In the spectrum of Arab societies there are profound differences in the willingness to resort to violence in the fight against Israel: Jordan has been averse to that for about a century; Egypt maintains a strategic partnership with Israel over border security; Syria has, for decades, avoided a direct confrontation with Israel on its borders; and even Palestinian Authority President Mahmoud Abbas has said that a violent confrontation with Israel is detrimental to the Palestinian cause.
But this is very tenuous: Jordan caved into Egyptian pressure and joined the war in 1967 and it has also allowed the PLO to operate from its soil, despite the risk it posed to its sovereign existence. In Egypt, the Muslim Brotherhood could have provoked hostilities with Israel had it not been ousted in 2013, and Syria used Lebanon to attack Israel rather than its own soil.

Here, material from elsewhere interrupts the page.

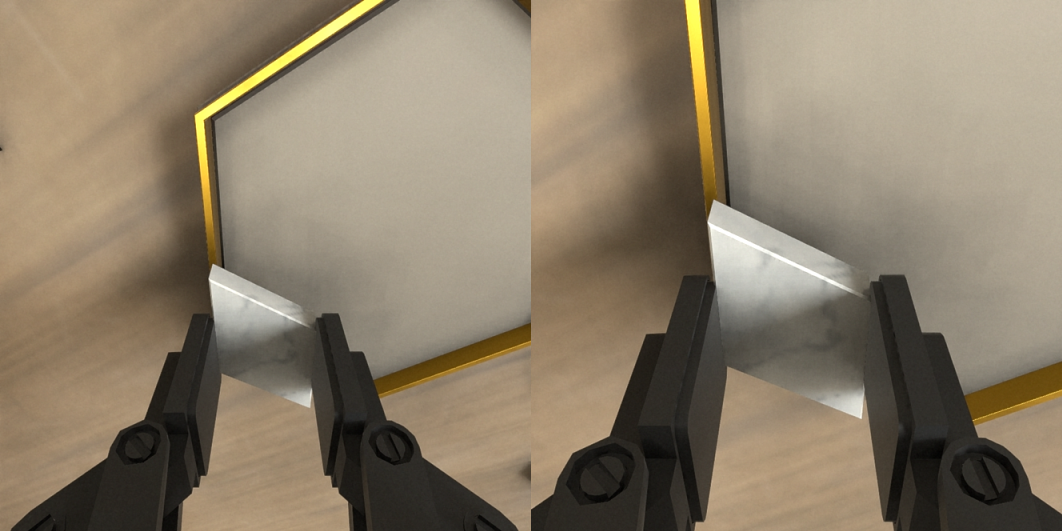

The problem is that irresponsible radicals elements in the region enjoy the support of millions of people. In a society that does not prioritize a constructive effort to ensure a better life for its people, many "get a kick" out of these radicals' ability to harm Israel.
Recently, they have been able to use commonly available advanced technology to inflict harm, and Iran is more than happy to back anyone who is willing to do its bidding in this sense.
The implications for Israel are far-reaching: In the coming generations, it can expect nothing but repeating flare-ups on its borders, which means Israel and its public will have to develop increase resilience vis-à-vis near-constant low-intensity provocations. Strategic deterrence can, at best, removes Israel's most dogged enemies from the cycle of violence, thus mitigating worst-case war scenarios.